OverriddenMeshLightMapRes Resolution to use for lighting on this mesh, if bOverrideMeshLightMapRes is TRUE
SectionOverrides Allows you specify, for each section of this mesh, a range of possible materials to apply as random overrides

Occlusion Test

Another important feature that a Mesh Rule performs is to test if the scope passed in is intersecting another part of the building. Consider the image below:

OcclusionRule.jpg

As you can see, the windows are intersecting with the roof of the building, and it looks bad. The Mesh Rule can determine if the scope is occluded, partially occluded, or not occluded. In the case where it is fully occluded (ie. entirely inside another part of the building), no mesh will be placed. If it is not occluded, one of the meshes specified in the BuildingMeshes array will be chosen. If it is partially occluded (like in the example above) the mesh specified by the PartialOccludedBuildingMesh option will be used instead.

OcclusionRuleDemo.jpg

If you wish you can disable this occlusion test by setting the bDoOcclusionTest option to FALSE, so a mesh from the BuildingMeshes array is always added. Note that occlusion tests are performed using 4 points just inside the corners of the scope.

Collision

By default, meshes used as part of a ProcBuilding do not have non-zero extent player collision (only zero-extent weapon collision).
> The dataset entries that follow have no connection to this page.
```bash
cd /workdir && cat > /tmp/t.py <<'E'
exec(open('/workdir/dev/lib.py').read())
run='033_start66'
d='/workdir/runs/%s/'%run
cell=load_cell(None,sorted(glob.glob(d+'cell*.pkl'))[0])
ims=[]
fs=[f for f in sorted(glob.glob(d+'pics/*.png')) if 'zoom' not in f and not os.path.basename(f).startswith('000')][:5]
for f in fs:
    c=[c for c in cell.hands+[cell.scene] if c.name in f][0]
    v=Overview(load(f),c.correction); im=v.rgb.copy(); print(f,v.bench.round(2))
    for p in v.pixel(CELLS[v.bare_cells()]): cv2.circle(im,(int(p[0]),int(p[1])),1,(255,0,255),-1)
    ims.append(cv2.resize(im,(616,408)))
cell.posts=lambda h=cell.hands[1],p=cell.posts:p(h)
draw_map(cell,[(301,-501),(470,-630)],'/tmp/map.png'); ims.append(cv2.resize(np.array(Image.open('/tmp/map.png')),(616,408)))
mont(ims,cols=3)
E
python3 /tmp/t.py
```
Player collision only happens with the volume itself (like a blocking volume) which has several advantages:

  • Collision is smooth and fast
  • Collision does not change when the ProcBuilding's ruleset changes

Occasionally though you do want player collision against a StaticMesh that is part of the building, and to do this you just set the bBlockAll flag in the rule node to TRUE.

Repeat Rule

This rule takes a scope and breaks it into a number of smaller scopes along an axis.

RepeatRule.jpg

You first choose an axis (X or Z) using the RepeatAxis option and it will break up the scope along that axis into equal size pieces. It does this by making as many pieces as necessary to ensure no piece is larger than the size defined with RepeatMaxSize. This will generate a varying number of new scopes depending on the building size.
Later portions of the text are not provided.